Adriatik Likcani is the co-founder and director of Recovery Lighthouse, Inc., a nonprofit community-based organization providing an array of services to individual and families in search of recovery from addiction to alcohol and drugs. Through his involvement over the past several years with the Access To Recovery (ATR) program of SAMHSA/CSAT and re-entry programs, Mr. Likcani has been invested in the development of recovery oriented systems of care in central Missouri. Part of this included recruitment and training of stakeholders from minority and underserved populations in order to increase access to care and representation in Access To Recovery services for underserved and underrepresented groups. He has served as consultant and trainer for Missouri Access To Recovery and a number of other programs and organizations in the Midwest providing training and technical assistance on evidence-based practices and programs for substance abuse treatment; diversity and cultural competence; program development; addiction and family dynamics; integration of family systems concepts and theories into substance abuse treatment.

Suzanne Midora Hanna, Ph.D.
Dr. Hanna has been a marriage and family therapist for over 30 years. She is a Clinical Member (1981) and Approved Supervisor (1984) of the American Association for Marriage and Family Therapy (AAMFT). She began her professional career in 1977, at a hospital outpatient psychiatric center with adults and adolescents. Other clinical work has taken her to two marriage and family counseling clinics, a residential facility for adolescent boys, full-time private practice, mental health collaborations with medicine and home-based family therapy for those with Alzheimer’s Disease, HIV/AIDS and other chronic health conditions. Her current focus is upon consultation, training and research with non-profit agencies who wish to provide evidence-based family therapy services for underserved groups.
In the 1980's, these experiences began her extensive work with mind-body issues in mental health, and more recently, the neurobiological elements of evidence-based and cutting edge family therapy. Her recent specialization in integrative trauma treatment has led to state-wide collaborations with the African American community in California and to projects with family therapy graduate students researching PTSD in military families. She is author of The Practice of Family Therapy: Key Elements Across Models, fourth edition (2007)and coedited The Aging Family: New Visions in Theory, Practice and Reality, (Hargrave and Hanna,1997). Other research includes the neurocybernetics of birth order and interpersonal communication, smoking cessation and substance abuse treatment for African American women, and mental health disparities for African Americans in California.

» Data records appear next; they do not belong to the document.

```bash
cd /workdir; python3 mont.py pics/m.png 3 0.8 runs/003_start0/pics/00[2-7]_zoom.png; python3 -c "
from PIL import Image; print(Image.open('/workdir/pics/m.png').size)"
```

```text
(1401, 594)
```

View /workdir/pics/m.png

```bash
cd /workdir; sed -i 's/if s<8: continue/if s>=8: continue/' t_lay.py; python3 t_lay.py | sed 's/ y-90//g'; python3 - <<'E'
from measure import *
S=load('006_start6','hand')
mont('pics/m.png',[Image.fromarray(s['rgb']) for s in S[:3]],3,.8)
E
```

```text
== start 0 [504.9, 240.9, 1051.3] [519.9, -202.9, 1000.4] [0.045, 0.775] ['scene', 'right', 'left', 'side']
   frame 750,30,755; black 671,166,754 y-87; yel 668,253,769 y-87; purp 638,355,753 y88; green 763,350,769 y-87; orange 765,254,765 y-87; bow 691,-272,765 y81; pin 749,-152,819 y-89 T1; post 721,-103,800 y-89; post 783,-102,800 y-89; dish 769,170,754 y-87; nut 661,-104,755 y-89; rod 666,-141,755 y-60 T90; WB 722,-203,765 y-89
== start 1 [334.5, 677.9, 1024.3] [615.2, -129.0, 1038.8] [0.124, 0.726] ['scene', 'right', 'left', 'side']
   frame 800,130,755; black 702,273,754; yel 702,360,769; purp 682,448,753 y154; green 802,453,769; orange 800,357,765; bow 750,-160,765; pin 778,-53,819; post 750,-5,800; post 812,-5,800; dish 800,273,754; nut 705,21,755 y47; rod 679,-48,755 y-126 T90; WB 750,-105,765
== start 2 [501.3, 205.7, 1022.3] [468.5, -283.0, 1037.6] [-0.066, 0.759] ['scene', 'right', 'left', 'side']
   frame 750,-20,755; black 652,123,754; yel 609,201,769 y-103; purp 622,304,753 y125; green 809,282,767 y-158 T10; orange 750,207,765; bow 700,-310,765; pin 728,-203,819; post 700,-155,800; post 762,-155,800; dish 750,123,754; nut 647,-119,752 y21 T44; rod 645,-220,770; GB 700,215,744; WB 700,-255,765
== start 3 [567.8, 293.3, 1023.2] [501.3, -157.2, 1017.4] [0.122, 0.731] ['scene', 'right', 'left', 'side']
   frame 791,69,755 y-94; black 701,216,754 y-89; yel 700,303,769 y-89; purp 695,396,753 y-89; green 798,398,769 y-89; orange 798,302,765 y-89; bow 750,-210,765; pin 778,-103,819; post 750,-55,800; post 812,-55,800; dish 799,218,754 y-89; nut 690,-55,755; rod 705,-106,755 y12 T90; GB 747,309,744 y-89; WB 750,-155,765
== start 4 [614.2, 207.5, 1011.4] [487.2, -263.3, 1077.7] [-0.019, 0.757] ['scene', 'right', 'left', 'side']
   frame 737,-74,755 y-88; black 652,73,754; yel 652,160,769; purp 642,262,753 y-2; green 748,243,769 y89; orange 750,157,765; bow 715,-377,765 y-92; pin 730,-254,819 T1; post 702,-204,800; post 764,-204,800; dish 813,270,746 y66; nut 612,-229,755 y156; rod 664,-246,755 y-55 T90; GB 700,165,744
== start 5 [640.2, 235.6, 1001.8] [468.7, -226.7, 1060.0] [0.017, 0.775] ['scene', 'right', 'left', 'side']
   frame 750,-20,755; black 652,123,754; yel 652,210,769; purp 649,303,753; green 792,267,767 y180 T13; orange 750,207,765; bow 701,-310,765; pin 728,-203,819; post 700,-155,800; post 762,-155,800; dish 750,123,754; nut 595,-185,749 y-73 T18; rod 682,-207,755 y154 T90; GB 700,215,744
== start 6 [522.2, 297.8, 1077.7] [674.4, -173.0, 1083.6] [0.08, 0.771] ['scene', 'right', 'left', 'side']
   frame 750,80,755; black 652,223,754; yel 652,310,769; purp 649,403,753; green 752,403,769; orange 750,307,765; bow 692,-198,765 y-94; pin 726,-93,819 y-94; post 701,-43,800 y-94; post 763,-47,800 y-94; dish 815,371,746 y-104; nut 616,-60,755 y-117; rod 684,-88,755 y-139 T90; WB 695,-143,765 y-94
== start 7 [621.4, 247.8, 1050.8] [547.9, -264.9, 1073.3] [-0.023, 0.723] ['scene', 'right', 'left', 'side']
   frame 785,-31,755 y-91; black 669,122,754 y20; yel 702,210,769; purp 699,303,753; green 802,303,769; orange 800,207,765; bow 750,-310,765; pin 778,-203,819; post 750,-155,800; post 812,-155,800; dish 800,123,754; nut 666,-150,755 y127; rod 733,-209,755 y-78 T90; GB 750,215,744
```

Other publications include various book chapters on family interventions and family therapy training.
She is a former professor of Counseling and Family Sciences at Loma Linda University, associate professor and program director of the Family Therapy Program at the University of Louisville, instructor at Edgewood College, Madison, WI and is currently a professor for Amridge University’s School of Human Services.
Dr. Hanna’s personal model of intervention is an intersection of mind, body, spirit and relationships within developmental, strategic and narrative models of family therapy. She credits the influence of gender, race, culture, class, sibling position and Milton Erickson upon her own integrative model of family therapy. She received specialized training in couples therapy from the Marriage and Family Counseling Service in Rock Island, IL and has received training in three models of evidence-based family therapy from NIH-funded project teams and in the neurobiology of trauma treatment.